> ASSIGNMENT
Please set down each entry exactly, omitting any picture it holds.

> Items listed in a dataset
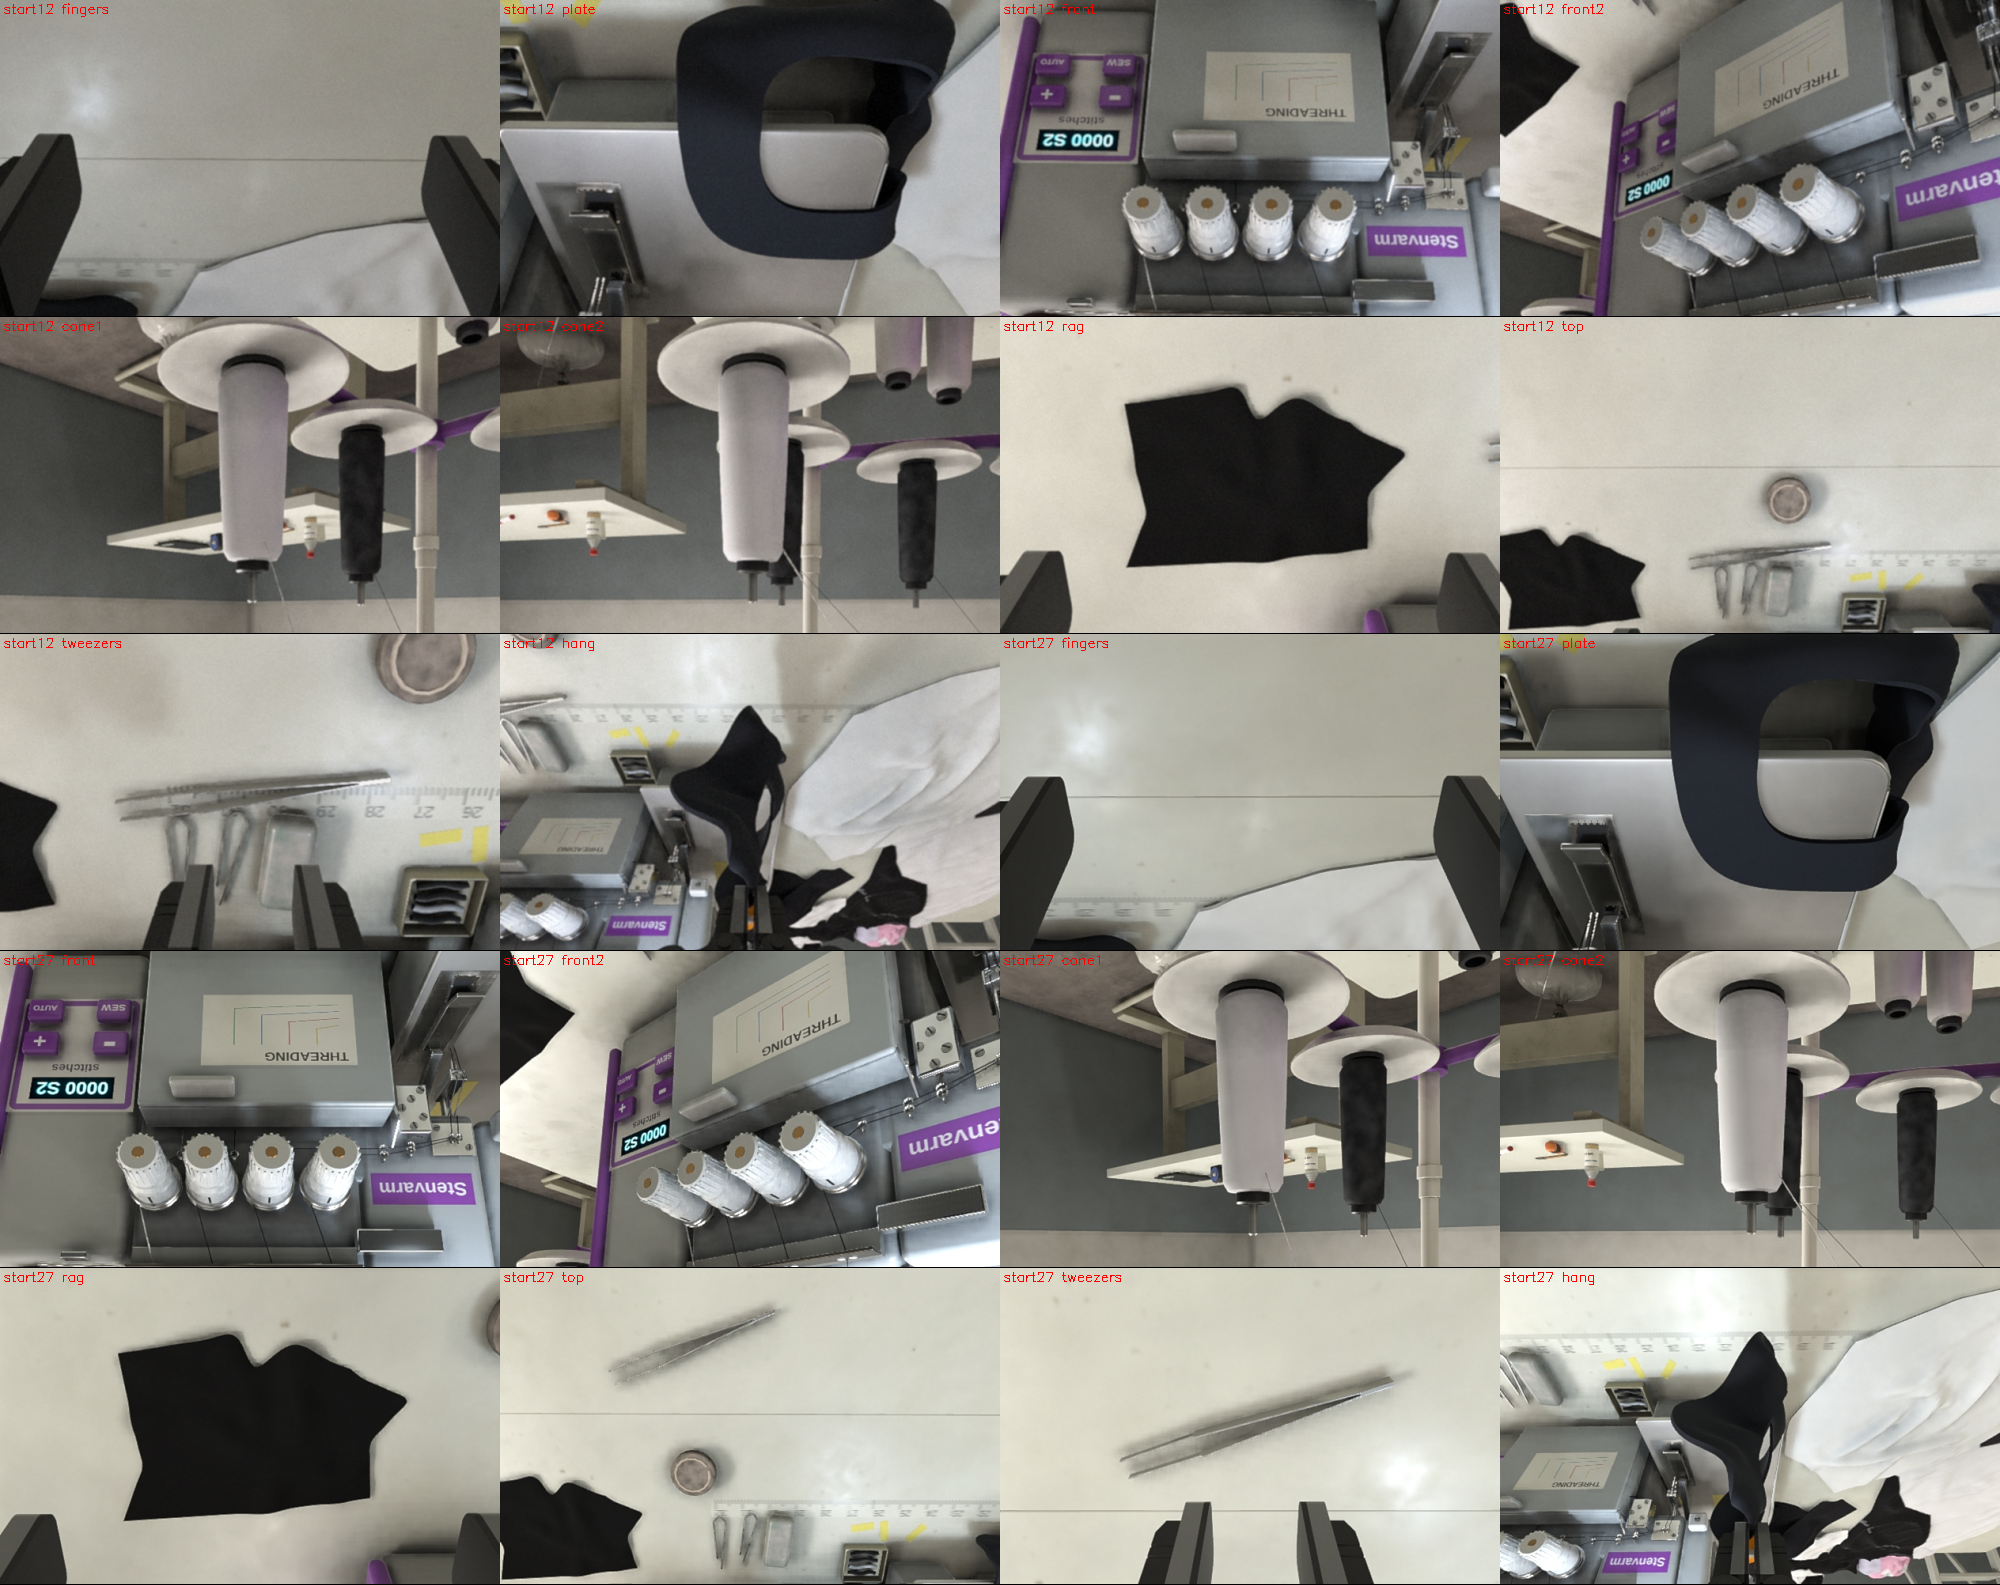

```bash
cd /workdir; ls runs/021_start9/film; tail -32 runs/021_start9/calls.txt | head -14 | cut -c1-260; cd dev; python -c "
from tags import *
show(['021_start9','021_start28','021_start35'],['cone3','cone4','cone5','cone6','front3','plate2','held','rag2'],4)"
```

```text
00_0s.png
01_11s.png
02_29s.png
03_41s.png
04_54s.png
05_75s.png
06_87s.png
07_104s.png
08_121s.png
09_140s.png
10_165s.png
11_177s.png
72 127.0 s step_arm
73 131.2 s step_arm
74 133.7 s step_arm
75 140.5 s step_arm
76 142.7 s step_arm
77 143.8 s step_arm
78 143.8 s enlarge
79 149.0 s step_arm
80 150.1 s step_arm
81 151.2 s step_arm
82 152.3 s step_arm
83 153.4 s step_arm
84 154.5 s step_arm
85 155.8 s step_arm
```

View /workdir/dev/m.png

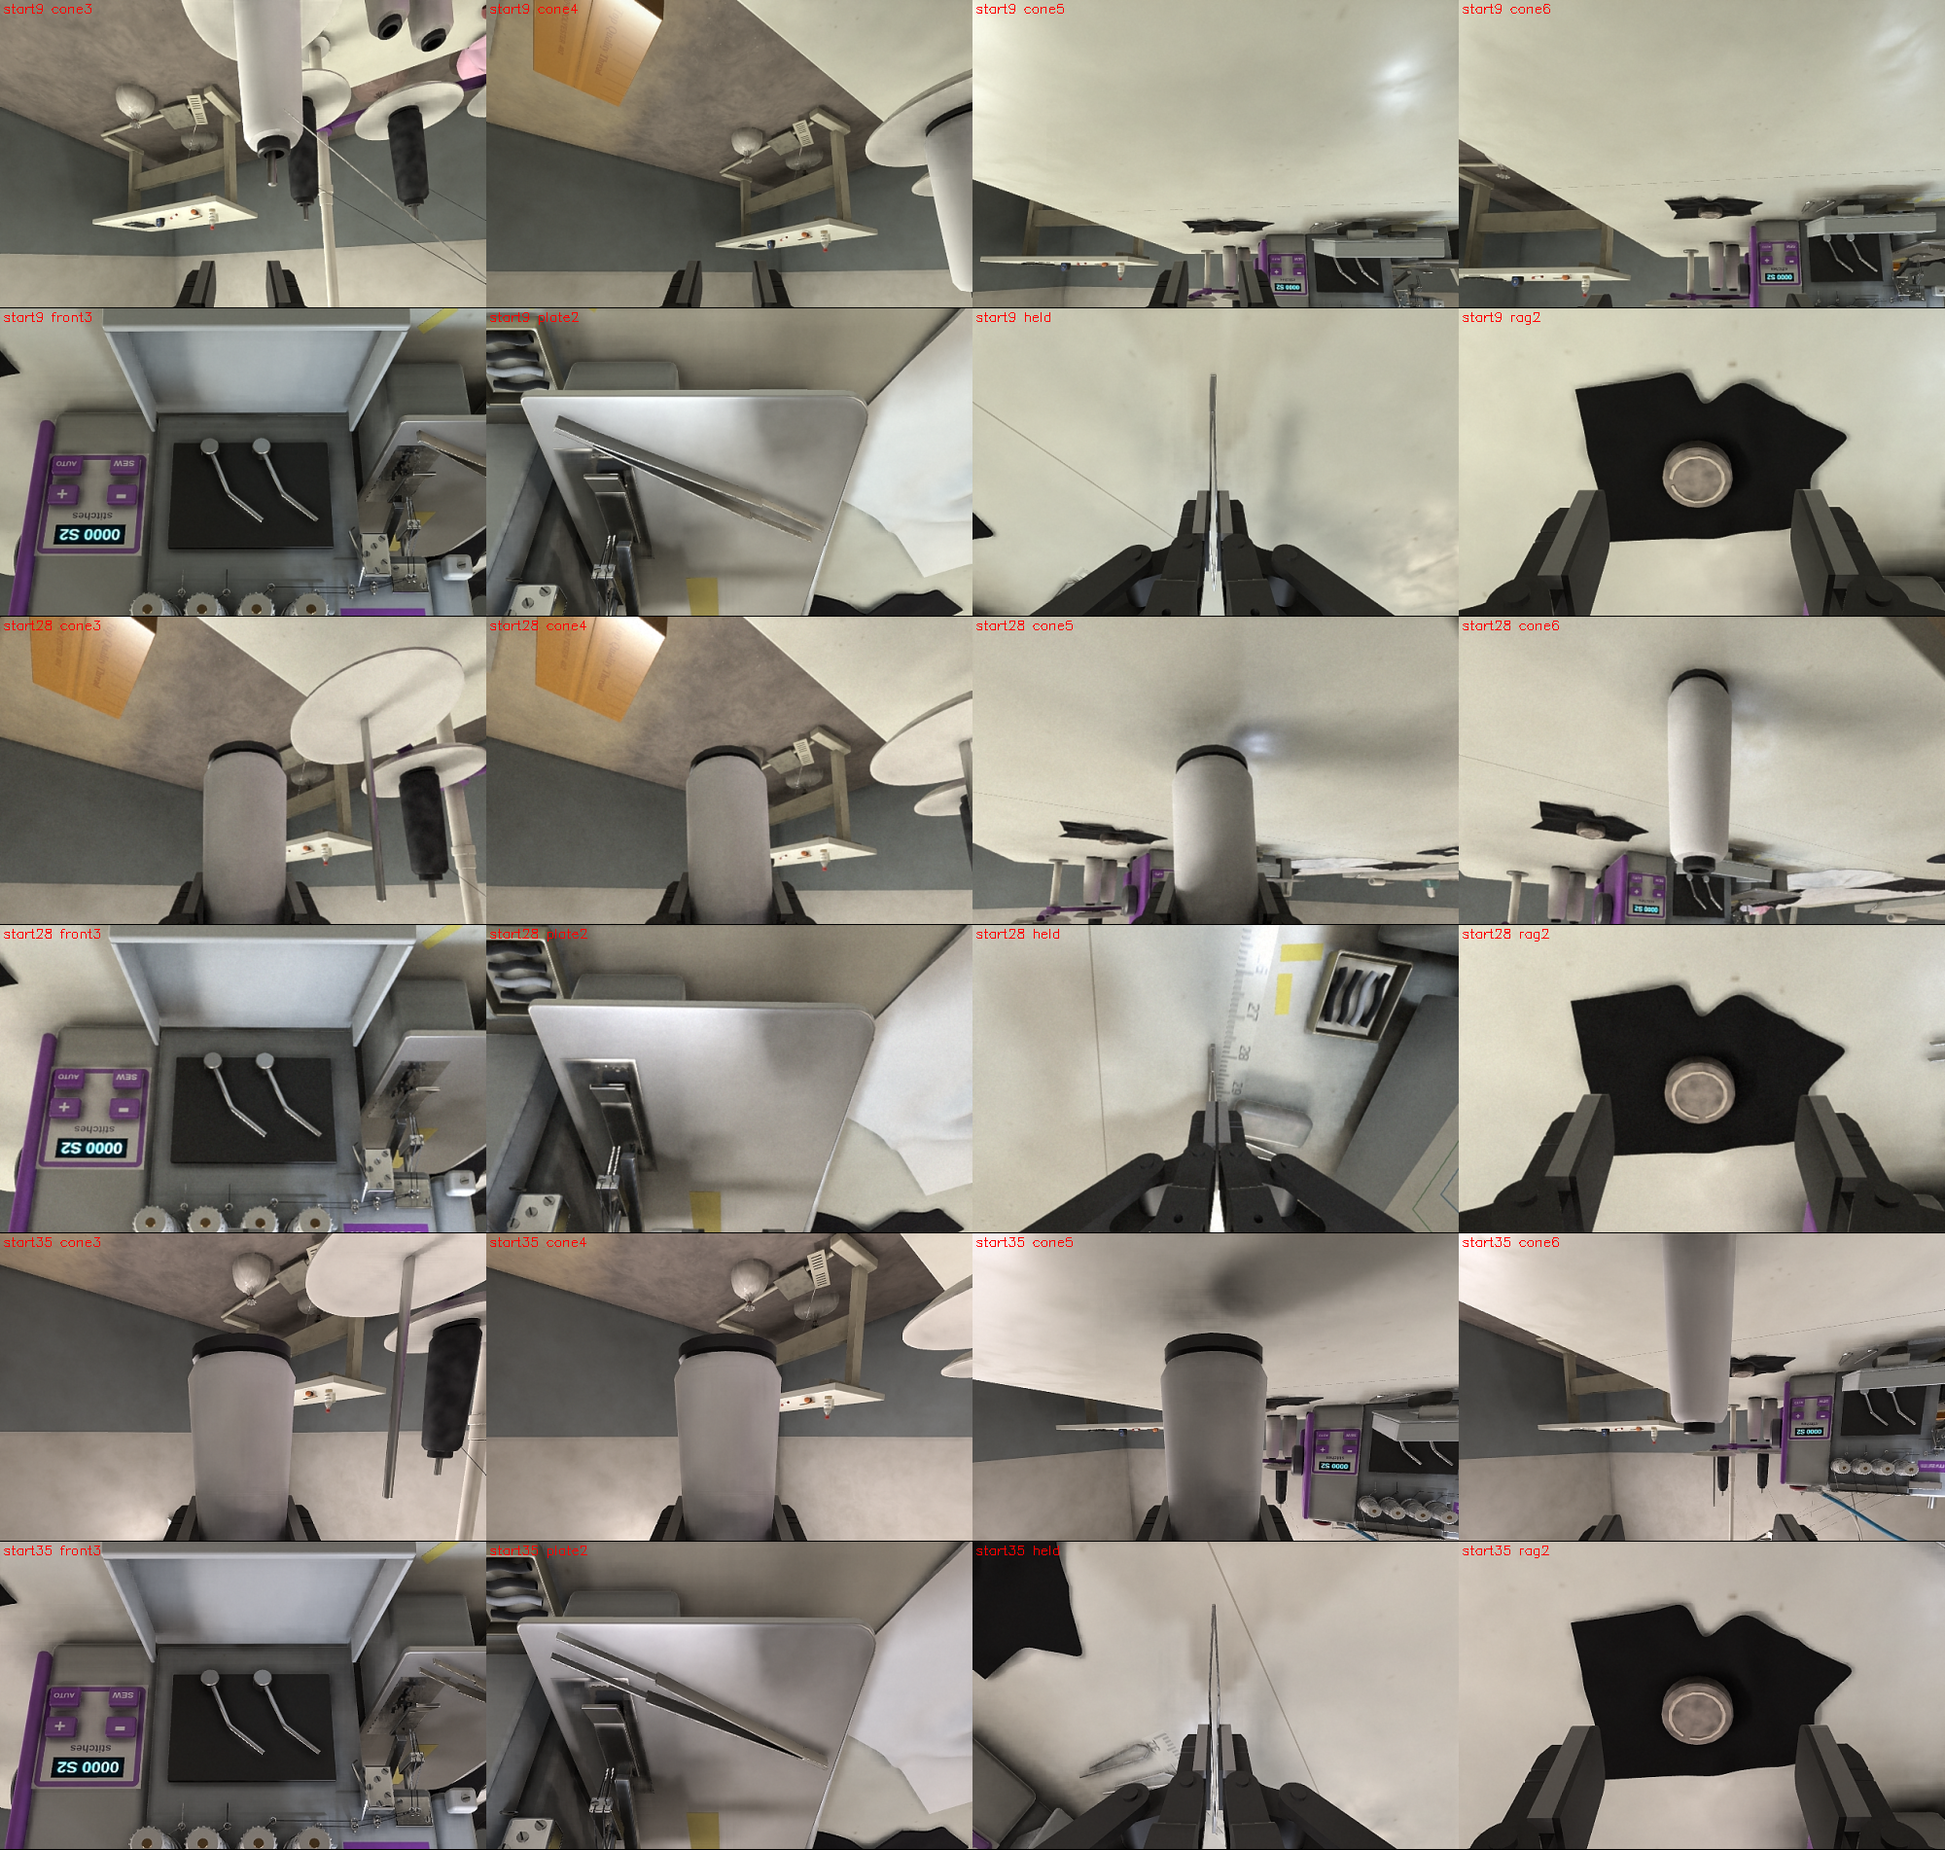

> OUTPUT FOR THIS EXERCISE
```bash
cd /workdir; ls runs/021_start9/film; tail -32 runs/021_start9/calls.txt | head -14 | cut -c1-260; cd dev; python -c "
from tags import *
show(['021_start9','021_start28','021_start35'],['cone3','cone4','cone5','cone6','front3','plate2','held','rag2'],4)"
```

```text
00_0s.png
01_11s.png
02_29s.png
03_41s.png
04_54s.png
05_75s.png
06_87s.png
07_104s.png
08_121s.png
09_140s.png
10_165s.png
11_177s.png
72 127.0 s step_arm
73 131.2 s step_arm
74 133.7 s step_arm
75 140.5 s step_arm
76 142.7 s step_arm
77 143.8 s step_arm
78 143.8 s enlarge
79 149.0 s step_arm
80 150.1 s step_arm
81 151.2 s step_arm
82 152.3 s step_arm
83 153.4 s step_arm
84 154.5 s step_arm
85 155.8 s step_arm
```

View /workdir/dev/m.png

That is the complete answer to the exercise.